Still, color me surprised when Hugh Jackman’s titular character slices off limbs and rams his claws through the skulls of some Bad Hombres in the first five minutes of Logan, drenching the screen in blood with carnage that rivals The Walking Dead.

I didn’t expect it to go there.

Unlike the comedic Deadpool, Logan has a thoughtful, downbeat, distressingly realistic tone to match its adult rating. Part road movie, part psychological western, part post-apocalyptic drama, this isn’t anything like the superhero movies that have preceded it, and yet it does better justice to the Wolverine character than any of them.

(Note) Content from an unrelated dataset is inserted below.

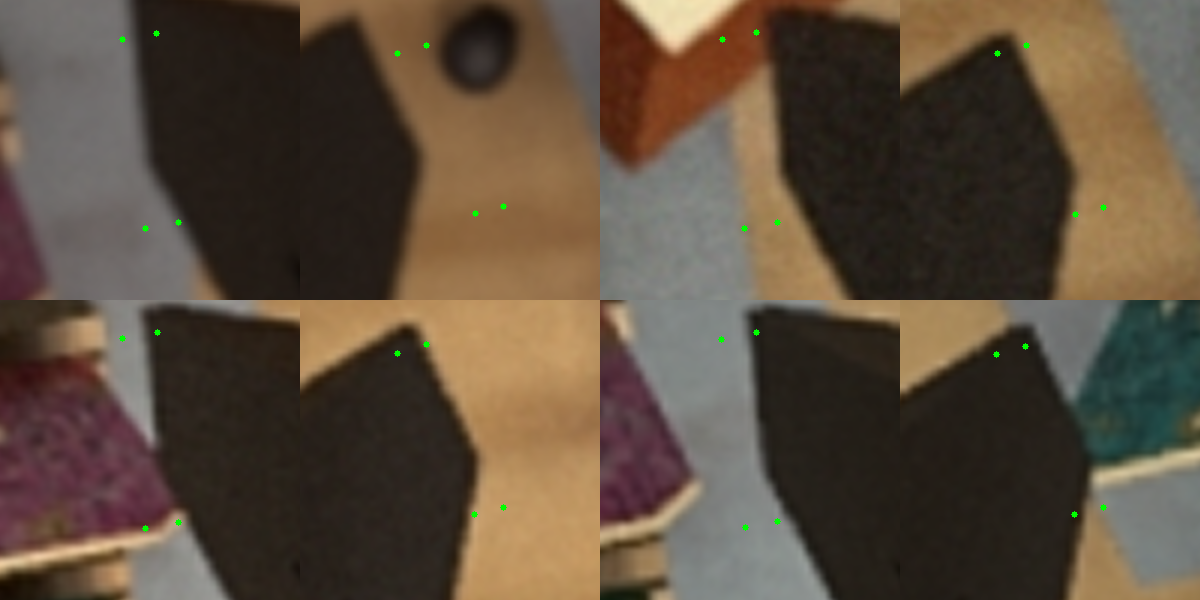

It’s 2029, and Jackman’s Wolverine, whose healing abilities have allowed him to live for centuries, is now Old Man Logan, with a scraggly grey beard and rusty adamantium claws. He doesn’t heal so well any more, and may well be dying of cancer.

He keeps Professor Charles Xavier (Patrick Stewart) locked up and sedated in an overturned water tank south of the border following a cataclysmic event that wiped out most of their fellow mutants. The good Professor, too, has a death sentence. He appears to be battling dementia.

The rest of the X-Men are, well, they are no more. Save for Caliban (played by Stephen Merchant), a mutant whose ability to track other mutants does him little good in this world. He helps Logan take care of the professor, while niggling him about their inevitable future.

Logan’s been driving a limo in El Paso to pay for the Professor’s meds – which prevent Charles from having Earth-shaking seizures that paralyze anyone in his vicinity – while stashing a little on the side to buy a boat and sail out their final days on Earth in peace.

But the appearance of a pre-teen girl with special abilities (impressively played by the young Dafne Keen) puts a kink in his death plans and sends him on a journey to north while pursued by the mysterious Transigen organization, led by an evil doctor (Richard E. Grant) and a catty bounty hunter (Boyd Holbrook).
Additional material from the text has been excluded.